I can tell you that this is pretty discouraging. Public employees are retiring in their early 50s with spiked pensions of $100k or more, COLA’ed for life, and health benefits. To replicate that as a private employee, I would have to have on the order of $4 million given the current low-yielding investment environment. Good luck saving that much in a 401k with a $22k/year limit (and remember most of my career the limit was a lot lower). So, to have any hope of such a retirement, which isn’t exactly lavish, a private employee needs $millions in taxable savings, and therefore is exposed to the odious new medicare surtax. If he/she is conservative (and, given the performance of the stock market for the past 10 years, who can blame him/her?), a lot of this will be in bonds where he/she is being hammered by the tax system at every turn. The tax system doesn’t care if your interest “income” is really just inflation, it doesn’t care if some of your capital gains (assuming you have any) are just inflation, it treats this income the same as if it were “real” income (which all work-derived income is). The 3.8% surtax is, as I said, just one more shot in America’s war on savers.

Combined state and local sales taxes in California are approach 10% in many localities.

9.3% of our incomes, 9% of every purchase, 1% or more of real estate assessed value, high corporate taxes and fees, billions in Federal stimulus money quietly transferred to bail them out. (Note that the state government helps itself to some of the local tax revenues. Their income is not limited to statewide taxes – it is considered fungible at the discretion of the state.)

And still the state is going broke.

They don’t have a revenue problem, they have a spending problem.

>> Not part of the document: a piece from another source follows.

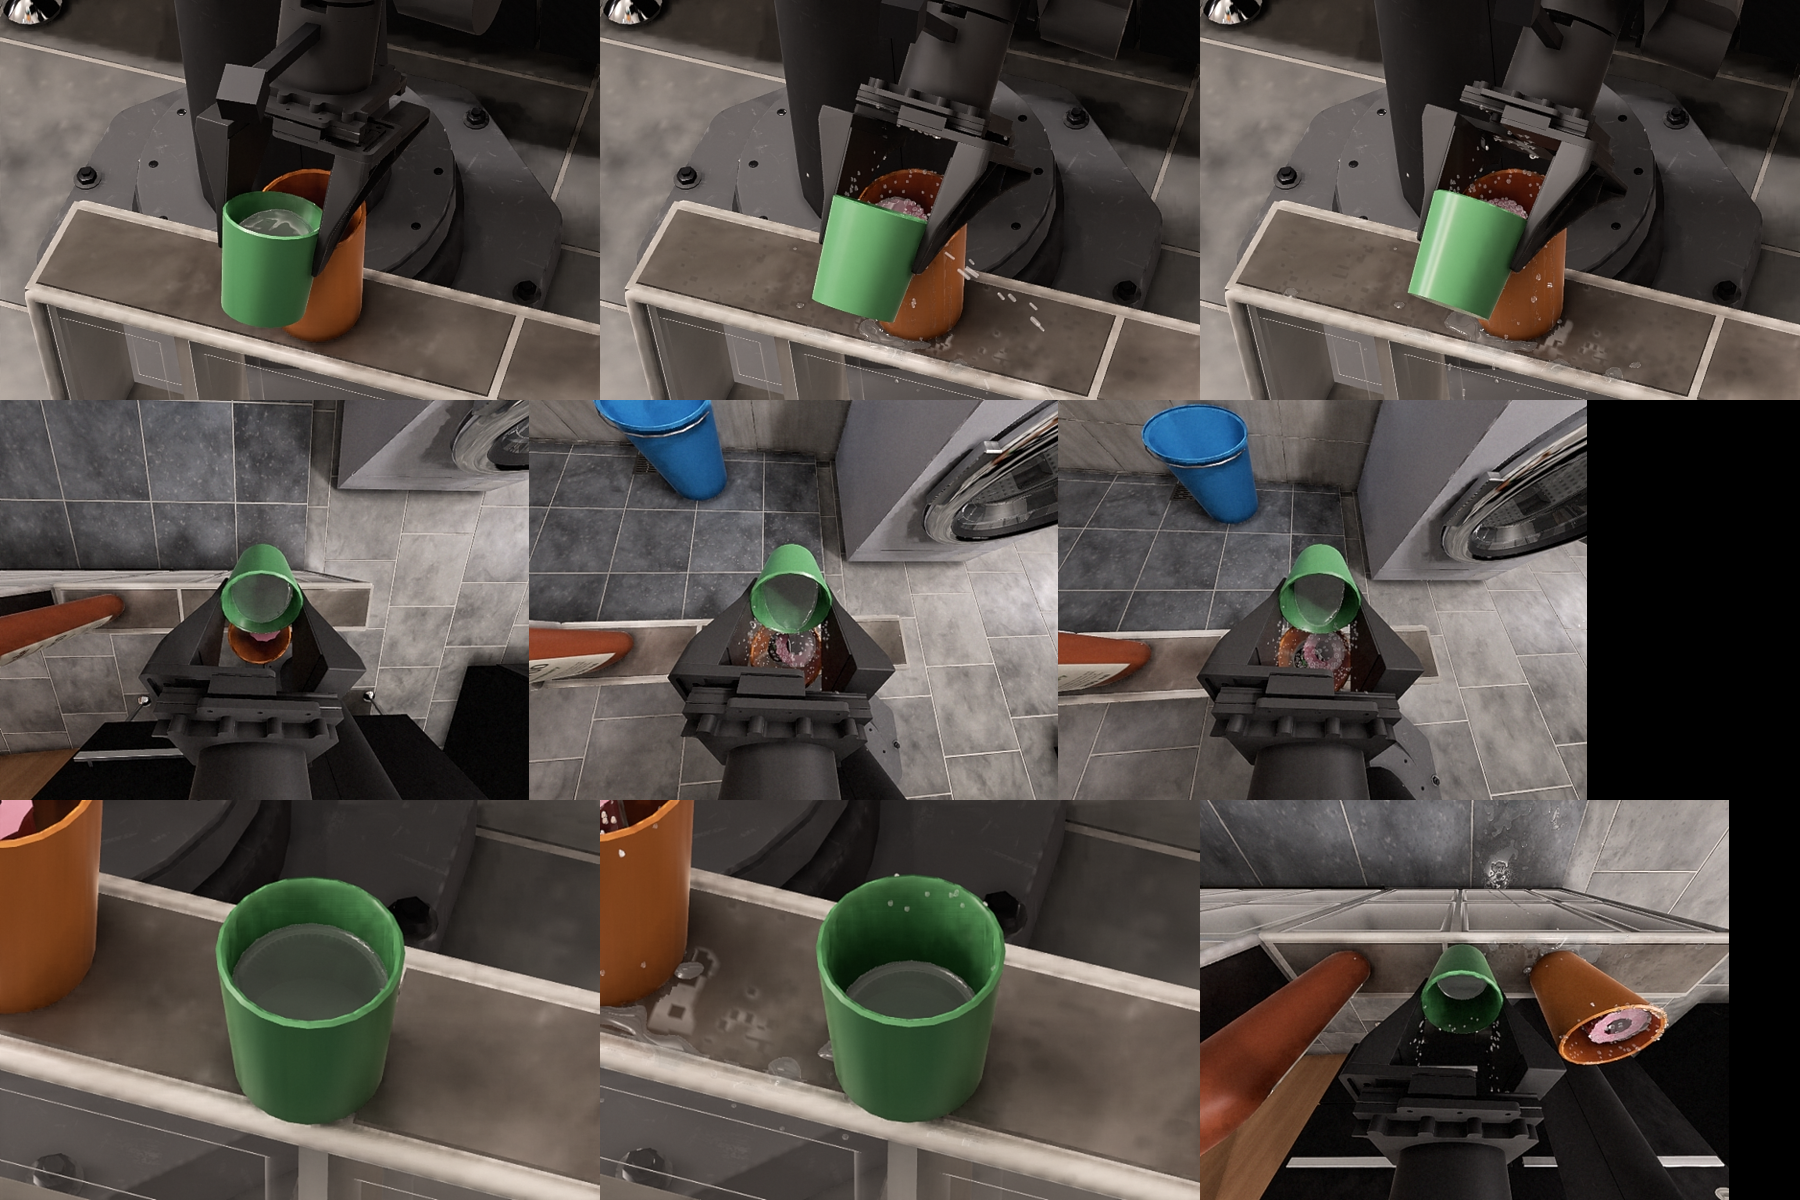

The money that could have fixed a pothole in Larry’s town went instead to build a bigger fatter ass on some unionized government employee or to some retired government official drawing a $200,000 annual “pension.”

@Hard (#58):

Umm no Larry. They showed how tax cuts increased revenue and DID NOT hurt revenue. You use projected revenue from tax increases (wildly inaccurate) to claim that tax cuts reduced revenue (deliberately dishonest). Not that you are capable of grasping the facts, but go back to the threads if you want proof (for the umpteenth time). You seem to forget I was involved in those debates. I asked you for proof on certain claims you made. You could not or would not produce it. I demonstrated how the debt to GDP arguement was bogus and that economists are hardly the gurus you pretend they are. Yet, here we are all over again.
All you do is spew the same disproven leftist mantra. Tax cuts bad, tax increases good. You deliberately ignore the insane spending so you can justify your support of an all powerful government.
I’m not surprised you refuse to face reality since your entire political belief system is based on ego. That is quite typical of the left.

I’m very sorry, but you are entirely incorrect. You don’t understand economics. You simply look at tax receipts and you see that they go up after tax cuts. This is the way that bloggers analyze the relationship between tax cuts and tax receipts, but it is not the way that economists do it. Tax receipts track with GDP. GDP tracks with population. You look at the trend lines of tax receipts, government spending, GDP, and population, and they all track upward together, very nicely, except in times of recession, when there’s a stall in both GDP and tax receipts. But then the recession ends and the GDP rises and so do the tax receipts.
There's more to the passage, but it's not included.